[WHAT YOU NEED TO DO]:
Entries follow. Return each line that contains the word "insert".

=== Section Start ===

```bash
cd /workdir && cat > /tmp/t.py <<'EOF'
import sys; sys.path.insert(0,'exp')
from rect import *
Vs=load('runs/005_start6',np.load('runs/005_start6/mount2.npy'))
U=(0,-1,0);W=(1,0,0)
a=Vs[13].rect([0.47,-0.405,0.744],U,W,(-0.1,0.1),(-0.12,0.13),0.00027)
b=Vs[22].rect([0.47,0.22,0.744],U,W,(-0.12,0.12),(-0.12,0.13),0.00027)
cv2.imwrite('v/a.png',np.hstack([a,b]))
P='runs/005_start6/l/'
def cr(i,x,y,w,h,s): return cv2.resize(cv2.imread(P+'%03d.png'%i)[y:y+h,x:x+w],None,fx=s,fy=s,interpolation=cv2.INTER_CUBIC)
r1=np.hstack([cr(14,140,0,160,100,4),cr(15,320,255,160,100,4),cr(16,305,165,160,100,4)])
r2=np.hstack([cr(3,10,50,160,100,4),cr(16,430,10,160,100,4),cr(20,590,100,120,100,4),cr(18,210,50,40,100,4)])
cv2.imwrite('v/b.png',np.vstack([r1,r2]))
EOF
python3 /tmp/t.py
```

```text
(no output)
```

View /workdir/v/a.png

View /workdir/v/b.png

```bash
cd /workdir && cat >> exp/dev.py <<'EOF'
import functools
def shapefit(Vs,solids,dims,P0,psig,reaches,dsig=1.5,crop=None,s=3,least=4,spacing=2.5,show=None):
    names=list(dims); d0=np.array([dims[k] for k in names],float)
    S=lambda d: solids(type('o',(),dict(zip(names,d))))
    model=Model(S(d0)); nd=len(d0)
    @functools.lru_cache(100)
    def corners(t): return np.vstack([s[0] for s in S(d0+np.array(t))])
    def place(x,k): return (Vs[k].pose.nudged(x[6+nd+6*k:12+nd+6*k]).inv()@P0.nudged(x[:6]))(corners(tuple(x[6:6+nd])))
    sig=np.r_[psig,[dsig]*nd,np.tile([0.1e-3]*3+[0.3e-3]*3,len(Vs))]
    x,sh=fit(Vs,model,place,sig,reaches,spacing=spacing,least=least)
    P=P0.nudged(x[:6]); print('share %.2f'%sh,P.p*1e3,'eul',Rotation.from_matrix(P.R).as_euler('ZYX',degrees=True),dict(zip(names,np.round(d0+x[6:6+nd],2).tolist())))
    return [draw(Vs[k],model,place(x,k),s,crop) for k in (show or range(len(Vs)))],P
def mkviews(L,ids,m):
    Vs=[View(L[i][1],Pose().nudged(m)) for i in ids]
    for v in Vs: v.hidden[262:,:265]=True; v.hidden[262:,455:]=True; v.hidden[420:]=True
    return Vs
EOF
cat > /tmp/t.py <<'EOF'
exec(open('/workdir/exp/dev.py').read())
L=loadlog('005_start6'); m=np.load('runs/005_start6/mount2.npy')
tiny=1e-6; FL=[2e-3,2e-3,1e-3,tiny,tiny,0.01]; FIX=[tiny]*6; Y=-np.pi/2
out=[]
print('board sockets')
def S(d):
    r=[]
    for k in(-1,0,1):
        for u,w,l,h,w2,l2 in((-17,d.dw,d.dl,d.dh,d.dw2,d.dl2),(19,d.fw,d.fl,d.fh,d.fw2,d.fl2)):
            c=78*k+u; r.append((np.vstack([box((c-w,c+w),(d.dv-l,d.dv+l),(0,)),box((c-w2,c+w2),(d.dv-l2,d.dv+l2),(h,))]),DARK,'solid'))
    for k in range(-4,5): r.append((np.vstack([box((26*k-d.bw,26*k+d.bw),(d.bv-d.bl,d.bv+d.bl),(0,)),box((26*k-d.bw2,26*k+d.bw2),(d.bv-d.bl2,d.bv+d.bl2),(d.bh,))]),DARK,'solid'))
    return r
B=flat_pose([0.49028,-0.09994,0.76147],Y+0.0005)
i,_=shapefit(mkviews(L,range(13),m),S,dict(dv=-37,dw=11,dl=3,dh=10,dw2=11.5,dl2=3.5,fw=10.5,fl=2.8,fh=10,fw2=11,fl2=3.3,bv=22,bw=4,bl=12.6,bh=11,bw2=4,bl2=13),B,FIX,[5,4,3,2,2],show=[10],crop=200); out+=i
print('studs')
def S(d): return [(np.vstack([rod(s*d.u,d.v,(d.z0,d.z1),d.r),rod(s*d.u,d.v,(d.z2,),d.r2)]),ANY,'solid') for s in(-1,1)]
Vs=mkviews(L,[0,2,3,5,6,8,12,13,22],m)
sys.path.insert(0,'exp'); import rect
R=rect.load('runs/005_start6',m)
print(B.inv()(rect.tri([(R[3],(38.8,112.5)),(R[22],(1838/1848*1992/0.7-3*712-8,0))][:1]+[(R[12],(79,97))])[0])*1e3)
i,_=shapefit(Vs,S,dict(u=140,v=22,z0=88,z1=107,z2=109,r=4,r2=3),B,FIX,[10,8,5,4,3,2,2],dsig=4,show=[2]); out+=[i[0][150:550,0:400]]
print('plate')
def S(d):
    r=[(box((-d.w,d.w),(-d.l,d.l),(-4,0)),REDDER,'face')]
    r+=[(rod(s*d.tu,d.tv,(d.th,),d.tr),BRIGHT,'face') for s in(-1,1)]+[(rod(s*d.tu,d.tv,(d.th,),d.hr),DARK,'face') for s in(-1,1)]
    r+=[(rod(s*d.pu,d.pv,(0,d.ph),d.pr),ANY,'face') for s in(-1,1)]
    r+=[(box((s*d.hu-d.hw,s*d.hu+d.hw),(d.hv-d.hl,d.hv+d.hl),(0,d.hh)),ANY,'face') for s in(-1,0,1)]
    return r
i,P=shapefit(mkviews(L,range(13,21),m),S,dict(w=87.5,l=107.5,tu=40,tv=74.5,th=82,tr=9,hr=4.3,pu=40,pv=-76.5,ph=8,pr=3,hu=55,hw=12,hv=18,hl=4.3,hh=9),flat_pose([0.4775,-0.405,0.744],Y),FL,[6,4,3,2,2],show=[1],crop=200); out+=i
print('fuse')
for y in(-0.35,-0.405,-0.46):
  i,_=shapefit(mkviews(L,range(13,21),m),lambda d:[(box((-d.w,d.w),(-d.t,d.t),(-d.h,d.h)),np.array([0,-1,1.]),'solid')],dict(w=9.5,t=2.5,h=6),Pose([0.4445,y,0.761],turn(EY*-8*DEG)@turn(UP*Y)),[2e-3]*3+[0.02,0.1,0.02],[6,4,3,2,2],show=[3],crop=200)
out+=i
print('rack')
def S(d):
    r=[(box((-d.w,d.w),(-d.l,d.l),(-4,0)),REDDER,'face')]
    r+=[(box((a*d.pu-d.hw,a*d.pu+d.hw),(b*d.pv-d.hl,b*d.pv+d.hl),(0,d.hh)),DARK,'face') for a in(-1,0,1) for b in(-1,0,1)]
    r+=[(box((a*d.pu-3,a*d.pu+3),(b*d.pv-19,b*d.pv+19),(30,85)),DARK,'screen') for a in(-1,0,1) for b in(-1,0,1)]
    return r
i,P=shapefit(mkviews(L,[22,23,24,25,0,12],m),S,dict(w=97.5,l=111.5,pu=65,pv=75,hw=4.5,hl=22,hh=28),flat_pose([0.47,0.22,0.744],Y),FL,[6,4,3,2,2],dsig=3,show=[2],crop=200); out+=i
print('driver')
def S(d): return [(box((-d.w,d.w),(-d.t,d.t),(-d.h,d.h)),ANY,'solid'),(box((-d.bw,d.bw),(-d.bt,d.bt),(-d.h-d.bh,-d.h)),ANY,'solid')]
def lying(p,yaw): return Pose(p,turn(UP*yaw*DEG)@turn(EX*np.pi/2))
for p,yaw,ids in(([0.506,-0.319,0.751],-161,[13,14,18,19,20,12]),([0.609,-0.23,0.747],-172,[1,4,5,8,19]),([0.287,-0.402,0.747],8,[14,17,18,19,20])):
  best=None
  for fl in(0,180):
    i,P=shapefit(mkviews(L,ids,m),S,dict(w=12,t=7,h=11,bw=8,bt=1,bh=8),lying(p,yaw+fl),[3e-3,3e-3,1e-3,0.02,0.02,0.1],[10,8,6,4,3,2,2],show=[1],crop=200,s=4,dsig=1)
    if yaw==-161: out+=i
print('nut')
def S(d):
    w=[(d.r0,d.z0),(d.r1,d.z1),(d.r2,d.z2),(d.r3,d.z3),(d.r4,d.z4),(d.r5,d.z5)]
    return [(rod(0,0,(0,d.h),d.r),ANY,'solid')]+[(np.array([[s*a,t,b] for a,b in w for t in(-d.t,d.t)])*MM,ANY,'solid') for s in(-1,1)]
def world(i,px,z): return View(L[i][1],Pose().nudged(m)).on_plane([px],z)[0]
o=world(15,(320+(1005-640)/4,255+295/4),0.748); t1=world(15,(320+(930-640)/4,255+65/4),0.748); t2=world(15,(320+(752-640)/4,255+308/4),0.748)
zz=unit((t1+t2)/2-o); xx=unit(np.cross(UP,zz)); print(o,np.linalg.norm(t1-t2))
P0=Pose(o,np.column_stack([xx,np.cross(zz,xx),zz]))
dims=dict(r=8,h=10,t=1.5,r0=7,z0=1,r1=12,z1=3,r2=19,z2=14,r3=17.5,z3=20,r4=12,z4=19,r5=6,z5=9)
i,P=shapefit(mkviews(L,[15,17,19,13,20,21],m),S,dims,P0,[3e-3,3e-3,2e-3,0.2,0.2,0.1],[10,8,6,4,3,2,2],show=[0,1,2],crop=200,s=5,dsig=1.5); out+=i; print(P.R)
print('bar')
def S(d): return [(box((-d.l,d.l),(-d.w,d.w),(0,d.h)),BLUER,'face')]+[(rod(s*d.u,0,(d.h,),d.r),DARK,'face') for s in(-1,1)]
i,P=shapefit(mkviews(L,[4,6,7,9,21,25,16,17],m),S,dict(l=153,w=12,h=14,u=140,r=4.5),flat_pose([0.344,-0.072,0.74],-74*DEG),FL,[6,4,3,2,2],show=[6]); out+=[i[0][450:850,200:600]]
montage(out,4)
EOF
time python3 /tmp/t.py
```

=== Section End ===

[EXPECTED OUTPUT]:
import sys; sys.path.insert(0,'exp')
sys.path.insert(0,'exp'); import rect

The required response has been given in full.